From business journalist to media entrepreneur: Zette CEO Yehong Zhu talks about unlearning old habits, wooing investors and starting the business engine
Yehong Zhu was working as a business reporter for Forbes in 2016 when she realised a glaring issue with the business model: the online user experience was being hurt by overloading webpages with ads.
"My editor told me 'we don't make enough money per ad, so we need to stuff the page full'," Zhu says on an episode of the Journalism.co.uk podcast.
"It was at that moment, especially when I dug deeper into the programmatic advertising model, that I realised most national publishers were not making enough money on ads alone to sustain an entire newsroom."
This was just one experience which led her to start her own company Zette, an online bundling subscription platform, in 2020. Realising that this was a common issue amongst digital publishers, she saw a 'Netflix for news' model as the solution and was successful in raising $1.7m in venture capital last year to get started. This helped secure more than 100 publisher deals on 50:50 revenue share agreements, mostly with US local news outlets, as well as New Scientist and her former employer Forbes.

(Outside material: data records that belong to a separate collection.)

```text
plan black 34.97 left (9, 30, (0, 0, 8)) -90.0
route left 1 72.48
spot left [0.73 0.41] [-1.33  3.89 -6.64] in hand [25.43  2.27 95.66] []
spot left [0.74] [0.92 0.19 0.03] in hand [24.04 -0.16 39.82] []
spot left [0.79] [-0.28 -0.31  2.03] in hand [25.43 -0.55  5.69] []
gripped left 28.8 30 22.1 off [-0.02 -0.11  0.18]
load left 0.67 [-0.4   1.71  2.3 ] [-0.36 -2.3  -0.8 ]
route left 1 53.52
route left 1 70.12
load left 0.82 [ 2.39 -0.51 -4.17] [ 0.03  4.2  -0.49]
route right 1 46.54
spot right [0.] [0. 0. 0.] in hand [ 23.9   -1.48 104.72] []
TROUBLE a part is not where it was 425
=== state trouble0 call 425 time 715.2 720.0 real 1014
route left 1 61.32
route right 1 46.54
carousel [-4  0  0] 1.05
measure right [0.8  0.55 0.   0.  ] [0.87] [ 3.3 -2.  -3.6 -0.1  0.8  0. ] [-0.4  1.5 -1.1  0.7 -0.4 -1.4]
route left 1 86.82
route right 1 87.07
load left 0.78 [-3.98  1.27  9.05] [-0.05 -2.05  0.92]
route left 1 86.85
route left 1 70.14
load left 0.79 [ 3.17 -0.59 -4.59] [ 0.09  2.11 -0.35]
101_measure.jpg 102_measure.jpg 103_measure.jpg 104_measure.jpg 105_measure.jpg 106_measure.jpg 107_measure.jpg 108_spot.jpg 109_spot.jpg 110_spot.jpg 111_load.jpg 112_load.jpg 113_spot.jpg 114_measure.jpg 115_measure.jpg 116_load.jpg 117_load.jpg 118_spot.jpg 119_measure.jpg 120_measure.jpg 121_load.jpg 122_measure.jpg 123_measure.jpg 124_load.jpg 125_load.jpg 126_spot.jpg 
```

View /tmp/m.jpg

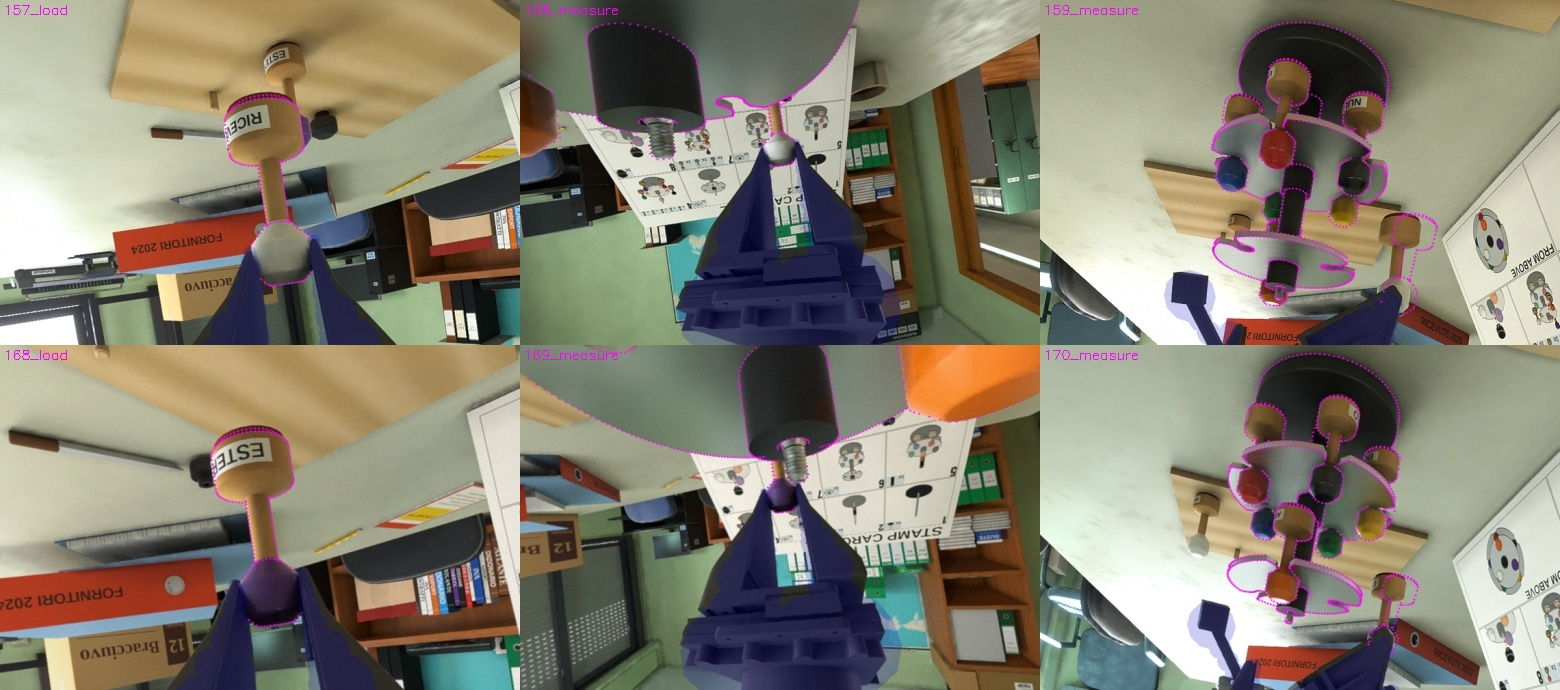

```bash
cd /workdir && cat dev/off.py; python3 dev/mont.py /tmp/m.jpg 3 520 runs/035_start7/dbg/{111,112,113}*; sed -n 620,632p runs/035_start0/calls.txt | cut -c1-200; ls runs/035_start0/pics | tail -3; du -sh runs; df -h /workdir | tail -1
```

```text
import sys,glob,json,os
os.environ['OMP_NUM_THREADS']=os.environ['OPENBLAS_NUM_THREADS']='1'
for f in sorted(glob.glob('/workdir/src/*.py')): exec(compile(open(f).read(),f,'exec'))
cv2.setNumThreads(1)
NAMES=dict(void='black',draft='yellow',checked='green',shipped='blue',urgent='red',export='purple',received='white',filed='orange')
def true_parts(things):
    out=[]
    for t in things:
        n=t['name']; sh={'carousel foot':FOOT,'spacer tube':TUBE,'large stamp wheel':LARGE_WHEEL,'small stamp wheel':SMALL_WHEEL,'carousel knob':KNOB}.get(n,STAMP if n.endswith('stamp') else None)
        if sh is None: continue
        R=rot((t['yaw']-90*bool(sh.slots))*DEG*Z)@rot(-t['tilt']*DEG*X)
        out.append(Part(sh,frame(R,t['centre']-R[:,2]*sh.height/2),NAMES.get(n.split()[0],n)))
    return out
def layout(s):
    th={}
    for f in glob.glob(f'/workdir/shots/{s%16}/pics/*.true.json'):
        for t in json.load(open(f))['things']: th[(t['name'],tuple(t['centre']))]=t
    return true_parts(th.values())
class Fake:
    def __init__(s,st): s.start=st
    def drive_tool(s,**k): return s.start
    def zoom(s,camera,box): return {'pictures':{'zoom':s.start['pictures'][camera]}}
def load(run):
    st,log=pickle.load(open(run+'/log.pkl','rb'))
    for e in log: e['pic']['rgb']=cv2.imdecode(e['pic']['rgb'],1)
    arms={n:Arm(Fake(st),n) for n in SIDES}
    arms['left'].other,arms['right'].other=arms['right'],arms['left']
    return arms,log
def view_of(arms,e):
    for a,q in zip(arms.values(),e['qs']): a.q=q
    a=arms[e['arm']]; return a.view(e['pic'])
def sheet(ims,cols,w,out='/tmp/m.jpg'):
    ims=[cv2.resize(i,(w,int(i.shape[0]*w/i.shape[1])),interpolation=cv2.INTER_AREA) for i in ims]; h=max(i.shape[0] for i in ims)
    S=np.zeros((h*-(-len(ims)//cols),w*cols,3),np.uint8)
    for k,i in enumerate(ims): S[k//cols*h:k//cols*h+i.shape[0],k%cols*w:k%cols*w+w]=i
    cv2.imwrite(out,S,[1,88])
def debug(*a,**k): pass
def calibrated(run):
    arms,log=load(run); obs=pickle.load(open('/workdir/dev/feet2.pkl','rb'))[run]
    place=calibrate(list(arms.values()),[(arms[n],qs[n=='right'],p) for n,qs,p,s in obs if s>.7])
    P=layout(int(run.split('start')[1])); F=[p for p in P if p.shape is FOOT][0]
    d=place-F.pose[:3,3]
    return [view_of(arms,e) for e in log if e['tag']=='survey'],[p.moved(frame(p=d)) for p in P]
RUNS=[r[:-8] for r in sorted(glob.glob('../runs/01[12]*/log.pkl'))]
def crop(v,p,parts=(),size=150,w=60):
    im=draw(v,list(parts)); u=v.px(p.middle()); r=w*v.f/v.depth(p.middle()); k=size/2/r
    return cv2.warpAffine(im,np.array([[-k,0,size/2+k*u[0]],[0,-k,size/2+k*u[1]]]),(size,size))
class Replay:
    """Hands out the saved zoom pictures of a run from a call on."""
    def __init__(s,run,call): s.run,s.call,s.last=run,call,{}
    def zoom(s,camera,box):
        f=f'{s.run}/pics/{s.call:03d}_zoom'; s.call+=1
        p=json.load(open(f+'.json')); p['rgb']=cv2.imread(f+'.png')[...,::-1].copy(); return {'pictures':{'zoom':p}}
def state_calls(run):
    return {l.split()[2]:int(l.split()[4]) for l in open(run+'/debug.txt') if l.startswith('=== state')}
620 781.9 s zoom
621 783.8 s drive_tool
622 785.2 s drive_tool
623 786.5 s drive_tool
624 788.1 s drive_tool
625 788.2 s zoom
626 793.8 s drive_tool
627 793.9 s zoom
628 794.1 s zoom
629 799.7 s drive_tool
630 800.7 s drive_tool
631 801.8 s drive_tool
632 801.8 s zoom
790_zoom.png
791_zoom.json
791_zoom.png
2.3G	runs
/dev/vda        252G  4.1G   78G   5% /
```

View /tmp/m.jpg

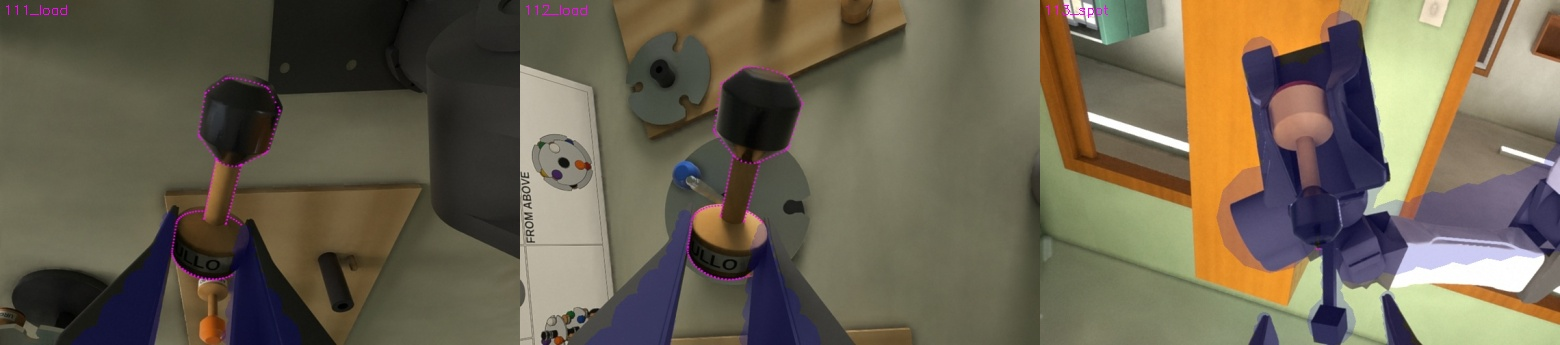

The issue of webpage experiences should be ringing some alarm bells in the UK. This year, Reach plc announced job cuts citing an 'online attention recession', with some observing that a business model driven by clickbait content and overstuffing webpages with ads is a recipe for dwindling attention and loyalty.
The bottom line here is that there are many other well-documented issues in the news and publishing sector. Shouting about them solves little. Journalists might hold the solutions and not even know it.
Read more: The Mill founder Joshi Hermann's essential CEO skillset - "sometimes you just have to take a risk"
Zhu is a case in point: "Every piece of my background I had prepared prior to starting Zette suddenly came into play."
Her mother was a journalist and this had put her on the initial career path into journalism. But she found herself developing an entrepreneurial streak at college by setting up a commissions company to help students with their applications. She then secured an internship at a venture capital company and worked for Twitter as an associate product manager.
The combined experience of the publishing world, financial sector and product development was a perfect storm for Zette. It meant Zhu had the knowledge of idea execution, pitching for investment, marketing services and recruitment.
It is a journalist's instinct to always be thorough but Zhu found writing extensive business plans counter-intuitive. One of her greatest lessons was to write summaries, not essays. Quickly document learnings and move on.
"As soon as I unlearned that everything needed to be perfect, I was able to move a lot faster and so the chances of success for the company went up dramatically," she says.
"As a startup founder, your performance depends on how well you execute, not necessarily how well you analyse."
Nowhere is this more important than at the very beginning when it is a one-person operation. Many journalists are not used to being in this position. As the company grows and expands, it is crucial to hire well.
Read more: Curio founder Govind Balakrishnan's essential CEO skillset - "break down your journalist mindset"
Gaining investment of any kind is tricky. News businesses are relatively underinvested, but they do have a distinct advantage because they show what is called "anti-fragility", which means they perform well during periods of market volatility.
A good example is the spikes in news subscriptions seen during the pandemic. Recessions can also lead to increased news usage amongst professionals and specialist audiences. The downside is that these crises can limit the ordinary reader's engagement in the news or ability to pay for it.
Part of Zette's go-to-market strategy is to sell enterprise subscription bundles to companies and educational institutes.
Zhu is an angel investor herself and knows what investors want to know before handing over their cash. Two common questions are:
One potential curveball question is the 'cold start problem'.
Zette has a two-sided marketplace. The supply side is the publishers providing news content. The demand side is the signed-up users paying for the product. Investors like to ask how a pre-market product intends to solve this and get the business started. It is a classic chicken-egg problem where you need one side to start in order to get the business moving. Which do you go for?
Zhu thought she could get a little bit of movement going on both sides - sign up some publishers and some users - and then scale. But she realised it was better to focus on publisher deals first, and then have an exciting product to market. You could do it the other way, but it is much harder to get users to sign-up for a news product without content.
Now that Zette has a playbook for securing publisher deals, Zhu says she will next need to figure out the demand side and increase her user base. Once the supply and demand sides are sorted, you have a working engine.
"You’ve got horsepower," she says.
"Those are things which move markets and why entrepreneurship is exciting. Once you cross that threshold of product-market fit, and it starts moving itself, it turns into a movement. That’s how it changes user behaviour and starts shifting the way consumers access information."